The Spirit in the Air: Remembering the Tohoku Earthquake One Year Later

From Lisa J. Sutcliffe, assistant curator of photography.
Today marks the one-year anniversary of the Tohoku earthquake, which measured 9.0 on the Richter scale and triggered the massive tsunami that hurtled toward the northeast coast of Japan, devastating everything in its path.

Naoya Hatakeyama, Untitled from Kesengawa, 2002–10, and Kesen-cho 2011.6.14 from Rikuzentakata; © Naoya Hatekeyama

Tokyo-based photographer Naoya Hatakeyama made this pair of pictures of trees in his hometown, Rikuzentakata, in northeastern Japan before and after the devastating tsunami of March 11, 2011. The tree on the left has been strung with gohei, paper streamers on wooden wands used in Shinto rituals; the battered trunk on the right, having withstood the raging waters that felled the majority of trees in town, bears a cautionary rope in their place. Hatakeyama has explained that the gohei are said to “breathe and contain the spirit in the air.” Originally meant to purify the tree, these offerings convey spiritual significance in a manner that reminds me of the cultural significance of art. Photography, with its unique ability to depict the world as we see it, not only records historic events like the tsunami so that they can be remembered, but also encourages and expresses diverse personal reactions to them, from mournful documentation to symbolic, and even joyful, recovery.

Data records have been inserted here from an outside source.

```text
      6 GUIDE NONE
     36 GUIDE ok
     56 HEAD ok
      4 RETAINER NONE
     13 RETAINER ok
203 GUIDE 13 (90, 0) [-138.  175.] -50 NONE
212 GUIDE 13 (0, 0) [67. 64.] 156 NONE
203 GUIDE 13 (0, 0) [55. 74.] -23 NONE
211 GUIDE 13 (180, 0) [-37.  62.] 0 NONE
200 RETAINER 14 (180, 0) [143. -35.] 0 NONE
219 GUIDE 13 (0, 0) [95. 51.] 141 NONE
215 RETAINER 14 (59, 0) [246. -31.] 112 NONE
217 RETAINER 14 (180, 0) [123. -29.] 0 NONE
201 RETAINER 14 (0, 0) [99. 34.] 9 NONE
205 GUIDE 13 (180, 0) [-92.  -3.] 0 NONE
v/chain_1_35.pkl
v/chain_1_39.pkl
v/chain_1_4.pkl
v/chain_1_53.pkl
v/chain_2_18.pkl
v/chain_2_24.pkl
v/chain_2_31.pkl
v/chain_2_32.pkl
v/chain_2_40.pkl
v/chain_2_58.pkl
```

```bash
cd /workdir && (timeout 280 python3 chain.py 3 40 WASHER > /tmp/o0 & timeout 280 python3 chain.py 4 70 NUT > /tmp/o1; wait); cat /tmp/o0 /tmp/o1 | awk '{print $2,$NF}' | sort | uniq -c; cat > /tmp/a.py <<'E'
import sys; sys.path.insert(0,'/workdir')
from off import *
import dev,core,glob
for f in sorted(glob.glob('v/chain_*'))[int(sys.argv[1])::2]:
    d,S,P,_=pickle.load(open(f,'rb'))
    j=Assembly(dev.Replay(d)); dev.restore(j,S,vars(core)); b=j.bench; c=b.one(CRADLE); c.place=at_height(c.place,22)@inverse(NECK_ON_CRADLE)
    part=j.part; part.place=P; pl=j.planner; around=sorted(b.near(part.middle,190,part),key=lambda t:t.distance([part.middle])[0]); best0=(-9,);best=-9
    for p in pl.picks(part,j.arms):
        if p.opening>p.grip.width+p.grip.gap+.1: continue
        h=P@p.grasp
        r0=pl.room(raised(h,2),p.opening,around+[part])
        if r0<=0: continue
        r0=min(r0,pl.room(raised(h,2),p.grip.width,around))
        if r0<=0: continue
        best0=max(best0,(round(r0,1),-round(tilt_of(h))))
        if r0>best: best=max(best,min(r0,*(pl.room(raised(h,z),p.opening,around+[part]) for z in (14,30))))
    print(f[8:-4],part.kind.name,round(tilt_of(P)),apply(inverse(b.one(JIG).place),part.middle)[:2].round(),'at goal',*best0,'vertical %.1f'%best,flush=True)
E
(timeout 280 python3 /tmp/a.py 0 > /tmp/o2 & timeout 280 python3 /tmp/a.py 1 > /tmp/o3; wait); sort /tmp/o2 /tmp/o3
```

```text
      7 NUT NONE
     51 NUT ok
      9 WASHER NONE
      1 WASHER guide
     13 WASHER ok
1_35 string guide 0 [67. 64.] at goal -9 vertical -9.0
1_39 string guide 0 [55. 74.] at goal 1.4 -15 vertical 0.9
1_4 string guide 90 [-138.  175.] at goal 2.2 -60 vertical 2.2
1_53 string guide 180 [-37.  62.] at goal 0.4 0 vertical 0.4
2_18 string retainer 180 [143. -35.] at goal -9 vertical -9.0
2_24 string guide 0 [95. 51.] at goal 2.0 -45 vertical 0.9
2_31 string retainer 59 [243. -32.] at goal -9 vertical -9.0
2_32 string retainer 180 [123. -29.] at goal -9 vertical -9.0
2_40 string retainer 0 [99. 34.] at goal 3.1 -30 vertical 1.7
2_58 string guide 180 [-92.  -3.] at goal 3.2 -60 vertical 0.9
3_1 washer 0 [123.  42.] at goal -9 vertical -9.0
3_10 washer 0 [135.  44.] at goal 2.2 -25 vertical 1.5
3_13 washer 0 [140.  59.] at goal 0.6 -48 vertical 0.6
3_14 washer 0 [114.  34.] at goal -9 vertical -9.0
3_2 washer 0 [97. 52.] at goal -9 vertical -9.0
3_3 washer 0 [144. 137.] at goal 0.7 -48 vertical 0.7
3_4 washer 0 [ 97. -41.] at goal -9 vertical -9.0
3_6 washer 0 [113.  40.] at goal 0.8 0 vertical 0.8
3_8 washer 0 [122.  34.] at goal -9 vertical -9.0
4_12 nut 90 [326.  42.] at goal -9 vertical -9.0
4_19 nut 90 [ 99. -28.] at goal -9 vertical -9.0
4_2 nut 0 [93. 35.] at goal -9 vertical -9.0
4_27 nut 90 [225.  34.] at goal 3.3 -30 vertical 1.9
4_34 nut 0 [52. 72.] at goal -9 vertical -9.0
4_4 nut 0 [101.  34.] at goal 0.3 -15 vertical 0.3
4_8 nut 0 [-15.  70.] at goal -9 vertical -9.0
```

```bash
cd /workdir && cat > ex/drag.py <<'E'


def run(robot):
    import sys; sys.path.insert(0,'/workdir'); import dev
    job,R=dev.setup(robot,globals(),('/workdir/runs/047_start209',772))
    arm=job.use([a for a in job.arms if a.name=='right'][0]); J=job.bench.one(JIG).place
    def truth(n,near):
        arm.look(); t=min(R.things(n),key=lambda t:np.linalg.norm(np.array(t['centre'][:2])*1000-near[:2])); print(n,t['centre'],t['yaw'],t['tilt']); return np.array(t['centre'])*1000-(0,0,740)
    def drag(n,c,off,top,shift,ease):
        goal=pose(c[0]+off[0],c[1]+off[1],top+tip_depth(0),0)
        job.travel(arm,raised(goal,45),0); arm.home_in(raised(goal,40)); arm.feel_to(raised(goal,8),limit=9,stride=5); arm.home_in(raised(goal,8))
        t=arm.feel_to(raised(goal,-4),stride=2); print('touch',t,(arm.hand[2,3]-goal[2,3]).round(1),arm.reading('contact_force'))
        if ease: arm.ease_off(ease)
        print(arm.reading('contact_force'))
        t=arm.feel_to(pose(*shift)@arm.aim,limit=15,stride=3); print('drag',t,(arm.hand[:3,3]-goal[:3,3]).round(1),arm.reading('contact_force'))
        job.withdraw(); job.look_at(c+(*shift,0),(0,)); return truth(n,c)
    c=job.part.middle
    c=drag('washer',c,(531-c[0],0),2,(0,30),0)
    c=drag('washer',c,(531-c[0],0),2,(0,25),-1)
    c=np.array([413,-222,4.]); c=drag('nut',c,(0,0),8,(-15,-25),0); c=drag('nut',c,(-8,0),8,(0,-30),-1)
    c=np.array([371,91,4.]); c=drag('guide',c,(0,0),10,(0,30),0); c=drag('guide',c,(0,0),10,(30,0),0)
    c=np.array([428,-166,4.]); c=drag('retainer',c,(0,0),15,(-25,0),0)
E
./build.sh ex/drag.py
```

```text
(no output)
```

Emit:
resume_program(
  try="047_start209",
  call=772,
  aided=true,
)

Today marks the one-year anniversary of the Tohoku earthquake, which measured 9.0 on the Richter scale and triggered the massive tsunami that hurtled toward the northeast coast of Japan, devastating everything in its path. The quake struck just 89 miles off the coast of Sendai, fatefully close to the nuclear reactor at Fukushima — ultimately causing a disastrous Level 7 meltdown. The chain of events begun that day not only threatened the underlying infrastructure of the country, but also undermined the national sense of stability, reminding many of the terrible history of the atomic bombs at Hiroshima and Nagasaki.

I was in Kyoto on the day of the earthquake, and felt the tremors nearly 400 miles from the epicenter. I was with a group of curators on a trip sponsored by the Japan Foundation; we were visiting museums across the country and had left Tokyo just the day before. The harsh reality of the situation did not fully reach us until that evening when we finally returned to the hotel and witnessed a crowd of people clustered around a television that was replaying, again and again, the terrifying footage of the tsunami as it swept across the land. As text messages and emails started to pour in from friends and family members, we watched the horrifying televised updates as the nuclear concerns began to surface, and offered support to our guides as they waited to hear from family living in the north. Over the next few days in Kyoto, a city full of temples, people streamed through the streets to pray, monks chanted through a haze of incense, and donation boxes overflowed. The resilience and stoicism of the Japanese people in the face of this tragedy were extraordinary. It wasn’t until we were evacuated on a flight out of Osaka nearly a week later that I was finally able to process all of the anxiety and sorrow I had felt in Japan. As soon as I landed in San Francisco, I finally began to cry.

In November 2011 I returned to Tokyo and met many photographers making work in response to the aftermath of March 11. In this post, hopefully the first in a series, I would like to share their varied approaches and offer a space to consider and reflect upon their respectful and often poetic work. This outpouring of insightful photography reminds me that art can transform our understanding of even the most tragic of circumstances.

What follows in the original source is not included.